De acordo com a publicação feita no jornal da USP (Universidade de São Paulo), a tontura está presente em cerca de 30% da população mundial e pode estar relacionada a diferentes causas clínicas, exigindo investigação adequada.

Apesar da associação frequente com labirintite, o termo não descreve a maioria dos casos. "Labirintite é um termo popular utilizado de forma incorreta para se referir a queixas de tontura", afirma Dra. Andréa Pires de Mello. Segundo a especialista, a labirintite é uma condição que corresponde a uma inflamação da orelha interna e é considerada rara.

Na prática clínica, a tontura é entendida como um sintoma que pode ter múltiplas origens. "Existem diversas causas para as queixas de tontura e vertigem, e cada condição terá um tratamento específico", explica Andréa Pires de Mello.
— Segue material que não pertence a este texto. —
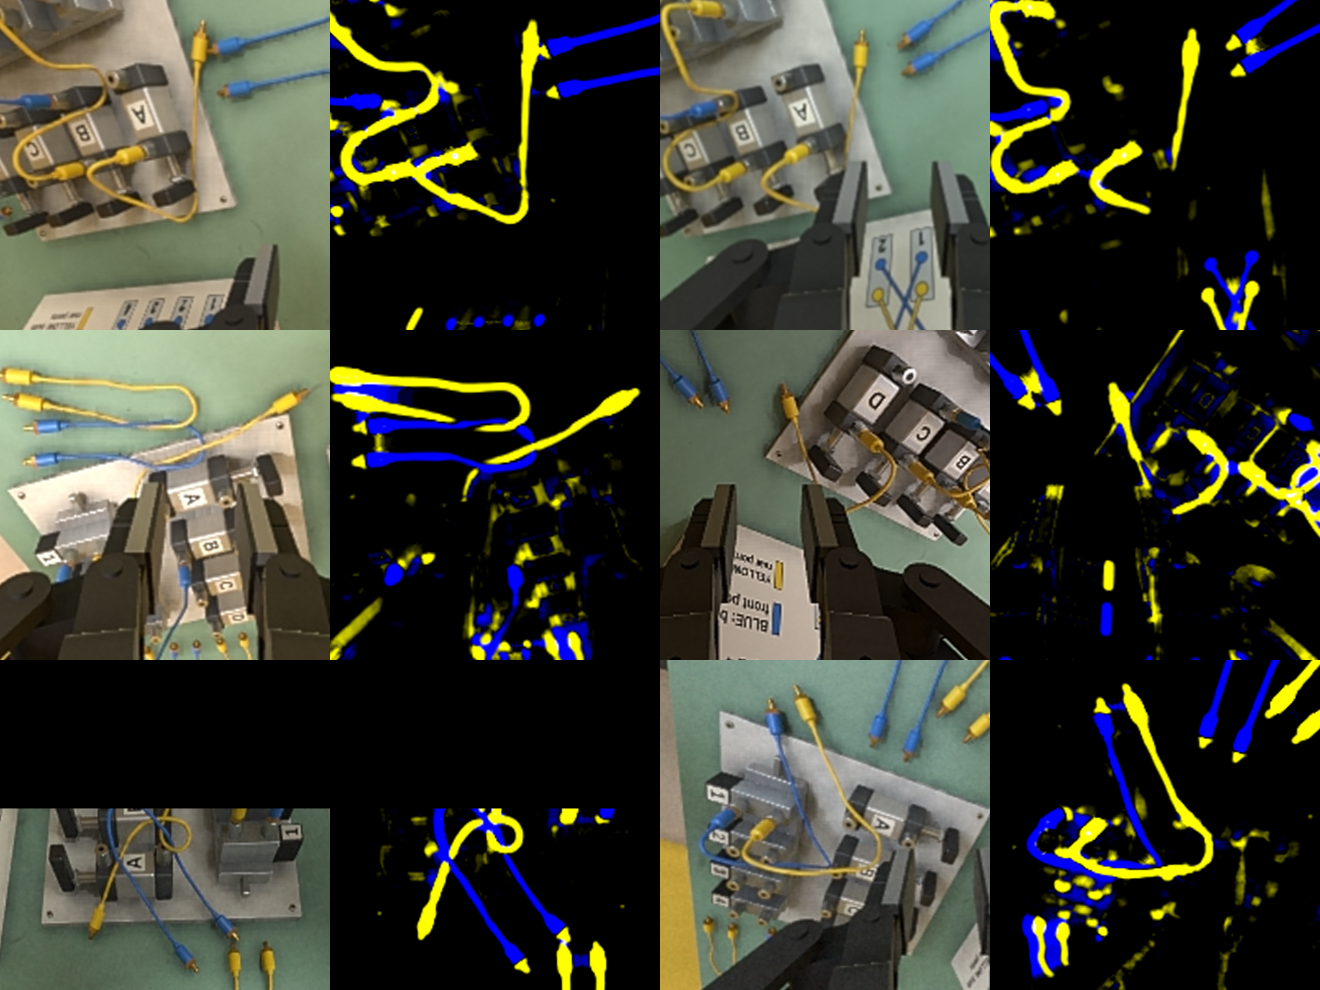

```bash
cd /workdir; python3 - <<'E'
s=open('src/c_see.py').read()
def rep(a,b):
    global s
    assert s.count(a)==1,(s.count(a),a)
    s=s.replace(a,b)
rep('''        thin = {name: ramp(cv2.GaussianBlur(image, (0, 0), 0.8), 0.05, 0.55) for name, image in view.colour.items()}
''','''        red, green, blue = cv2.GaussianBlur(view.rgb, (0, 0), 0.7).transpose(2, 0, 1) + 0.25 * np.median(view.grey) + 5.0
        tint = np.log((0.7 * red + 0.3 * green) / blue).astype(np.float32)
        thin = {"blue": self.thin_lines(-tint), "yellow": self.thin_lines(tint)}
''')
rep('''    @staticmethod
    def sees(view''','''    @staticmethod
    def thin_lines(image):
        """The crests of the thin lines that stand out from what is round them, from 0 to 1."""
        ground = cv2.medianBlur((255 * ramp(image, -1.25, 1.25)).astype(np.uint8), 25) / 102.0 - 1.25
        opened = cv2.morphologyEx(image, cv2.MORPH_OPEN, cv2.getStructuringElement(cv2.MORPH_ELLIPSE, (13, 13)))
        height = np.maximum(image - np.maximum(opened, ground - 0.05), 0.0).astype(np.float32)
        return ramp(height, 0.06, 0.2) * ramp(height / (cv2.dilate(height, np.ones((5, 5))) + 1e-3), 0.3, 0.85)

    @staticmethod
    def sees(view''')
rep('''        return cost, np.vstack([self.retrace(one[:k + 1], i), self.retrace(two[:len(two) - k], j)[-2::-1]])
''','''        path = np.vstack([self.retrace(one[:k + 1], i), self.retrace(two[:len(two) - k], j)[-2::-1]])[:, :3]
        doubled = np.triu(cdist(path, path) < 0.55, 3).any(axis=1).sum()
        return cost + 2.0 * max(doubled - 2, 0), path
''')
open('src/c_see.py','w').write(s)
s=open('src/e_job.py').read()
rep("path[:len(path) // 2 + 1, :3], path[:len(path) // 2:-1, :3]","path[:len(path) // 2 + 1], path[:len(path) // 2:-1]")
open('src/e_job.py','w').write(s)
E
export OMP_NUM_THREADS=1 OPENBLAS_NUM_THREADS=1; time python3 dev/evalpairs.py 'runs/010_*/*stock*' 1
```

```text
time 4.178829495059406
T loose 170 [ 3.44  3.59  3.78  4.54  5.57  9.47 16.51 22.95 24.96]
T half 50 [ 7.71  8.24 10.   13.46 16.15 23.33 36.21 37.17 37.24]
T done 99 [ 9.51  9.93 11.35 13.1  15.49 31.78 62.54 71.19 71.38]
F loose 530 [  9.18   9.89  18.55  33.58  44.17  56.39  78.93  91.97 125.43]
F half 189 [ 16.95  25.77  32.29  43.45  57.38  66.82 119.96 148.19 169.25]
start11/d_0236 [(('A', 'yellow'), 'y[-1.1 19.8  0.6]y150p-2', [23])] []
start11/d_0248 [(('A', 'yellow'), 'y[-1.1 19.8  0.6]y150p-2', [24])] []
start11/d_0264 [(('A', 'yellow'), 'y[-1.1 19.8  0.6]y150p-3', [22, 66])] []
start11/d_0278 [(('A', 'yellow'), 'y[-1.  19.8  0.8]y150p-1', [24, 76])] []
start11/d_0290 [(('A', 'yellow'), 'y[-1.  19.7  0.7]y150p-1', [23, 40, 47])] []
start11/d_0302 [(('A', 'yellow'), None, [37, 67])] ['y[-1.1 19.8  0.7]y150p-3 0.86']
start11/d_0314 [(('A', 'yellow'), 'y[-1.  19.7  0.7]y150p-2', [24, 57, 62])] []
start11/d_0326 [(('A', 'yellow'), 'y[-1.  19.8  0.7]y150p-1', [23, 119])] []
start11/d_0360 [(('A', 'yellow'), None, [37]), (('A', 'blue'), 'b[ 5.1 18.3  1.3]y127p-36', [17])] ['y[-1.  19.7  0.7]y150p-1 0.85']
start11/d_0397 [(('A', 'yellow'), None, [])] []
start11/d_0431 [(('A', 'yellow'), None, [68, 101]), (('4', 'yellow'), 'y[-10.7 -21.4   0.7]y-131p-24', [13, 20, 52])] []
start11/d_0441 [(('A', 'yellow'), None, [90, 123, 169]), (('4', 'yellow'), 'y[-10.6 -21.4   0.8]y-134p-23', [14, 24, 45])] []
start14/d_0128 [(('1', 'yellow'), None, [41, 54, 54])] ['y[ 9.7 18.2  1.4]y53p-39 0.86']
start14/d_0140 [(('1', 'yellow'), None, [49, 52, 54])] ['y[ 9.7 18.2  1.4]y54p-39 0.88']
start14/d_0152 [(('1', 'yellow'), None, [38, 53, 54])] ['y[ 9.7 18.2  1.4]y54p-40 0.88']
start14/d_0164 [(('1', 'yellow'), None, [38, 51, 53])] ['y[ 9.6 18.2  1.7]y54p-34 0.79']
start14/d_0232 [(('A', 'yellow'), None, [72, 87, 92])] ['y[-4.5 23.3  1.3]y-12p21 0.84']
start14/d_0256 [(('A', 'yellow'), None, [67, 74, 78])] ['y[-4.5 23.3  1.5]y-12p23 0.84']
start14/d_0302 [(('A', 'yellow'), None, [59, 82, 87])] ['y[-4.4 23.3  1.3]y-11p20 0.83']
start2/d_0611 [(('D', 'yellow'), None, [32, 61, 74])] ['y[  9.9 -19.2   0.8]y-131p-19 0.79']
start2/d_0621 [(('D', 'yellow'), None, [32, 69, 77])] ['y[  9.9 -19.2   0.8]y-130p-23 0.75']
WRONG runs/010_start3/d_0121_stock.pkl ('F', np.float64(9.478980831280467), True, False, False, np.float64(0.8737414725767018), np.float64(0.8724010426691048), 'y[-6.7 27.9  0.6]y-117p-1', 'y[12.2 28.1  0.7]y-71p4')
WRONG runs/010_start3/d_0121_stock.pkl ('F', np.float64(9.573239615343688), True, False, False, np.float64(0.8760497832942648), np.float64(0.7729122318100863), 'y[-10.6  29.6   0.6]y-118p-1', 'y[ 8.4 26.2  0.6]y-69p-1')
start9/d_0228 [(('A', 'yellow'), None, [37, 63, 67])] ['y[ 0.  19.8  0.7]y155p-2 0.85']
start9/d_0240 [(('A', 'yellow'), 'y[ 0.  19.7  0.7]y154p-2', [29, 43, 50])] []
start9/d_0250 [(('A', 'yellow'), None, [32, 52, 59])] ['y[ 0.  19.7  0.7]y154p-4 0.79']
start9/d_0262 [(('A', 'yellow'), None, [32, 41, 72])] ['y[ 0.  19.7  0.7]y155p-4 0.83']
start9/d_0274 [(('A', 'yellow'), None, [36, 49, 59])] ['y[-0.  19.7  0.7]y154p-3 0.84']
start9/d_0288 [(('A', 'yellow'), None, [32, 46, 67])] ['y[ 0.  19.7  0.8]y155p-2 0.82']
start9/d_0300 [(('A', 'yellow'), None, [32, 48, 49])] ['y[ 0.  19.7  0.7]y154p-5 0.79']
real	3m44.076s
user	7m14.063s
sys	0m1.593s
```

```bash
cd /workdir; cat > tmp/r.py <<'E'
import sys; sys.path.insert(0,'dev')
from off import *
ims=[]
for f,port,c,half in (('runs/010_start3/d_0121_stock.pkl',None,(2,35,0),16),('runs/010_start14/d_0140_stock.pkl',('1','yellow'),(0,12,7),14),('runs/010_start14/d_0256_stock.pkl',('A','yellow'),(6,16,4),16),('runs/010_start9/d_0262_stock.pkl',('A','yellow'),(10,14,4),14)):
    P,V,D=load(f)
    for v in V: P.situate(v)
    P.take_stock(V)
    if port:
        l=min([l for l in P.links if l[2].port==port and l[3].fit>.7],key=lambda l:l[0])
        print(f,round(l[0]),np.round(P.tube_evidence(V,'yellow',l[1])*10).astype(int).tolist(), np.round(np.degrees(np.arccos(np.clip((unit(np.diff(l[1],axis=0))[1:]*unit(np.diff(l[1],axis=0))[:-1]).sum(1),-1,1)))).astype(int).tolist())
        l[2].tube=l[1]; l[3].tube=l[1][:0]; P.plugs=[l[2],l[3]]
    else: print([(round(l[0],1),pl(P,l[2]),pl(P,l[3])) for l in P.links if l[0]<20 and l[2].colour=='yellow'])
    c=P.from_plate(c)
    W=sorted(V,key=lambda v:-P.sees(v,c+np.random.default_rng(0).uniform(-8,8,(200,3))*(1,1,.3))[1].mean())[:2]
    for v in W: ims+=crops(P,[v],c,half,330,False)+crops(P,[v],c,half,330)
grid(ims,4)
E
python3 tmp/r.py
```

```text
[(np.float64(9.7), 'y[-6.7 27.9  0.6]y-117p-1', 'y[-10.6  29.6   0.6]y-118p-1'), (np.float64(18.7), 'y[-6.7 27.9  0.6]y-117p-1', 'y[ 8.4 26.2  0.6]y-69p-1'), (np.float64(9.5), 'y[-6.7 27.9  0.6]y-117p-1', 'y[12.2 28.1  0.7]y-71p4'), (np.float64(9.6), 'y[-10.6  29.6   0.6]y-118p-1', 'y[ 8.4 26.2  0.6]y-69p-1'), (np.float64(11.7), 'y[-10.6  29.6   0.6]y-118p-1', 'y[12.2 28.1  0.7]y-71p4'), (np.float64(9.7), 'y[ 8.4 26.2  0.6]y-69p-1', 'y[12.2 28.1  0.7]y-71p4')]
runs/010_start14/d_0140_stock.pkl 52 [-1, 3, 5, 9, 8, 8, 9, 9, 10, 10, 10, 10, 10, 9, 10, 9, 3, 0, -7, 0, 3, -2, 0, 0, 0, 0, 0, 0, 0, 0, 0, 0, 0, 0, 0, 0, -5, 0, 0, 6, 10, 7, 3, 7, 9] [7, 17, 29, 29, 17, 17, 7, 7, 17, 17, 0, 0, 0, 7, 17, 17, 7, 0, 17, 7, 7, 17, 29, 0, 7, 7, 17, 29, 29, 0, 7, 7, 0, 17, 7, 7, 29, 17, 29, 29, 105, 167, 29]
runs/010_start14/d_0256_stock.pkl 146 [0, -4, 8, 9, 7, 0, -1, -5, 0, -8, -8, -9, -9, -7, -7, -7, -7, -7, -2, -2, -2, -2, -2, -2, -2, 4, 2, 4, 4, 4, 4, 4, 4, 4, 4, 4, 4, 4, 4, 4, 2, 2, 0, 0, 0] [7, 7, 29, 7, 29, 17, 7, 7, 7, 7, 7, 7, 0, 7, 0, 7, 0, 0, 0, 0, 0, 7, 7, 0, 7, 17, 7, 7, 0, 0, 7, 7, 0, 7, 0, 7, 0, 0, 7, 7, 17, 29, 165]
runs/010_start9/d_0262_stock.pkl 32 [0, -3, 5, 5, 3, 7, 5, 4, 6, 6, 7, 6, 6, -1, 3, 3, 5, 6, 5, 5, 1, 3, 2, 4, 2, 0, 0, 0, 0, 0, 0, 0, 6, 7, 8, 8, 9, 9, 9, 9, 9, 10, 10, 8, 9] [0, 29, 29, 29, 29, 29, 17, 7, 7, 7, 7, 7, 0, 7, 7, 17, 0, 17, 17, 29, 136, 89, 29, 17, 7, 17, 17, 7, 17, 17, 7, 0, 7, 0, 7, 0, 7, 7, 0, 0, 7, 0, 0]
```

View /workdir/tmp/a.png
O tema da campanha em 2026 aborda a tontura de origem metabólica. Entre as condições associadas estão diabetes, hipoglicemia, resistência insulínica, disfunções da tireoide, alterações hormonais, anemia, dislipidemias e deficiência de vitaminas.

A orelha interna depende de equilíbrio metabólico constante para seu funcionamento. Por não possuir reservas energéticas, pode ser sensível a alterações no organismo. "Alterações metabólicas podem interferir diretamente no sistema responsável pelo equilíbrio", destaca Andréa Pires de Mello.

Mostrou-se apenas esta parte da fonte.